The federally listed Mojave population of the desert tortoise receives much attention from scientists and land managers alike. The cryptic behavior of desert tortoises and propensity to live in subterranean burrows can occlude our ability to fully understand their activity patterns and to evaluate their population status. Little has been published on their hibernation patterns, and yet land management decisions are made to allow more invasive activities while tortoises are thought to be in hibernation. In a recent study published in the journal Copeia, scientists at the USGS and University of Nevada, Reno, explored the timing of hibernation in tortoises and the possible mechanisms that influence the timing of hibernation in this species.
The study examined the onset, duration, and termination of hibernation in desert tortoises over several years at multiple sites in the northeastern part of their geographic range, and recorded the temperatures experienced by tortoises during winter hibernation. Tortoises avoid cold temperatures in winter by using underground cover sites or hibernacula, burrows excavated in soil or natural rocky caves. Hibernacula generally have higher temperatures than the open environment during winter, providing buffering from daily temperature fluctuations and protection from potentially lethal cold temperatures.
The timing of hibernation by desert tortoises differed among sites and years. Environmental cues acting over the short-term did not appear to influence the timing of the hibernation period. Such potential cues for hibernation onset include reduced day length and photoperiod, cooler temperatures, reduced forage availability, and timing of precipitation events. Different individual tortoises entered hibernation over as many as 44 days in the fall and emerged from hibernation over as many as 49 days in the spring.
This range of variation in the timing of hibernation indicates a weak influence at best of external cues hypothesized to trigger and terminate hibernation. However, there do appear to be regional trends in hibernation behavior as hibernation tended to begin earlier and continue longer at sites that were higher in elevation and generally cooler. The emergence date was generally more similar among study sites than the date of onset.

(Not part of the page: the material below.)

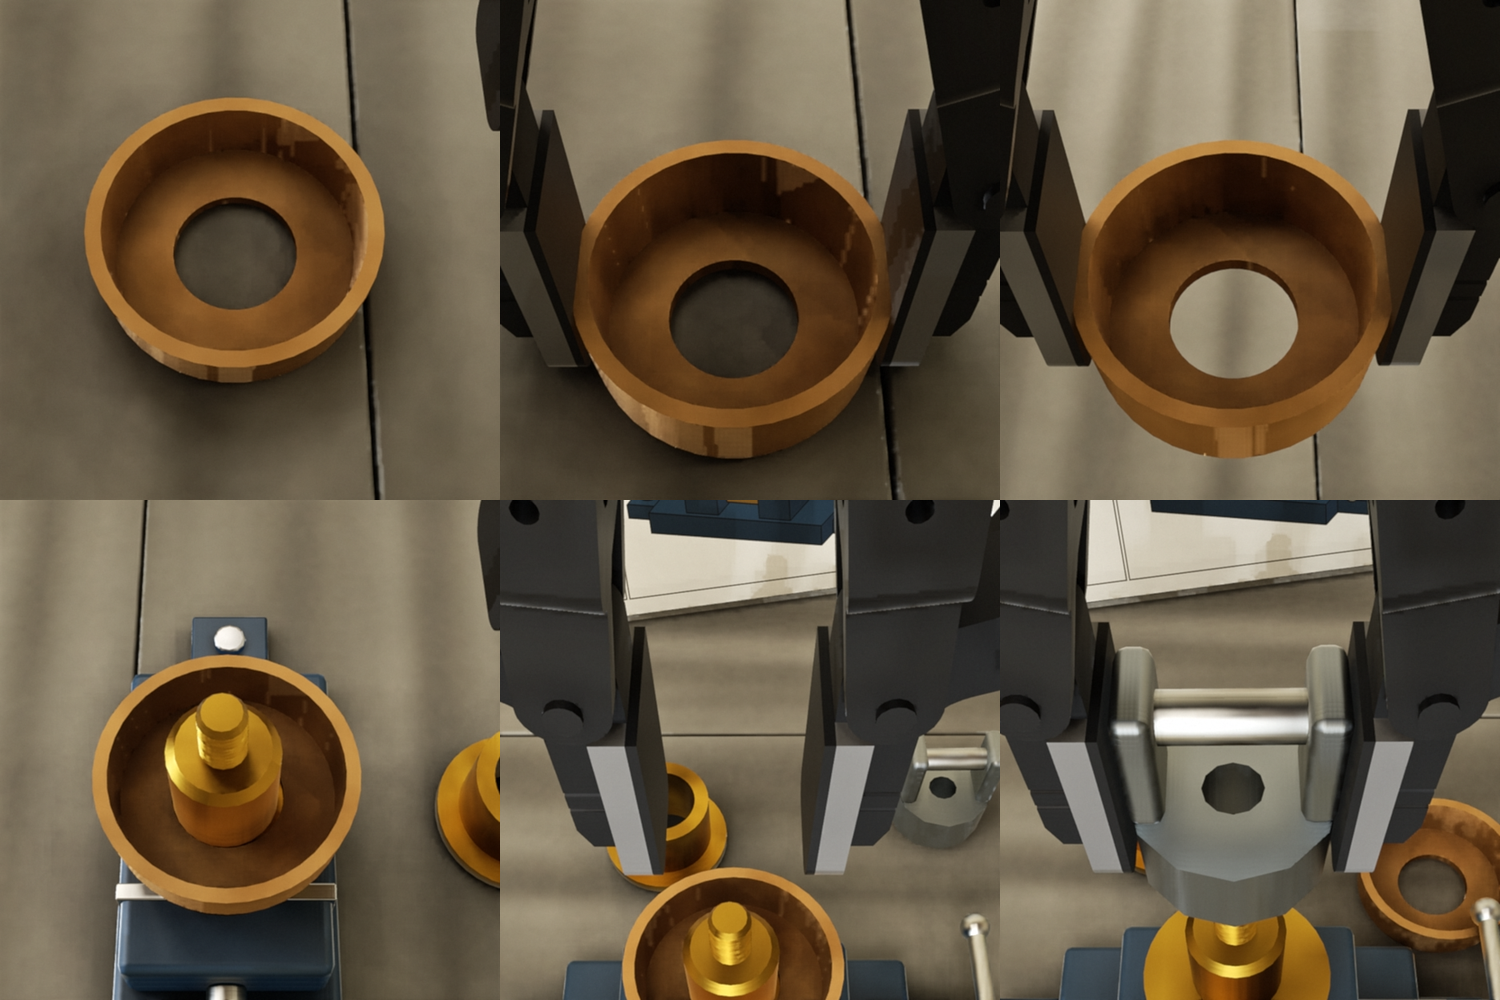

While the climate and the subsequent timing of hibernation differed among sites, the average temperatures experienced by tortoises while hibernating differed by only about five degrees from the coldest site to the warmest site.
- Desert tortoises at a given site enter and terminate hibernation over much longer time periods than was previously thought, and the timing of hibernation appears to be uncoupled from acute environmental cues.
- Tortoises at different study sites appear to select different types of hibernacula so as to stabilize their winter temperature exposures.
- Management decisions allowing activities to occur in winter months should account for the variability in the timing of hibernation.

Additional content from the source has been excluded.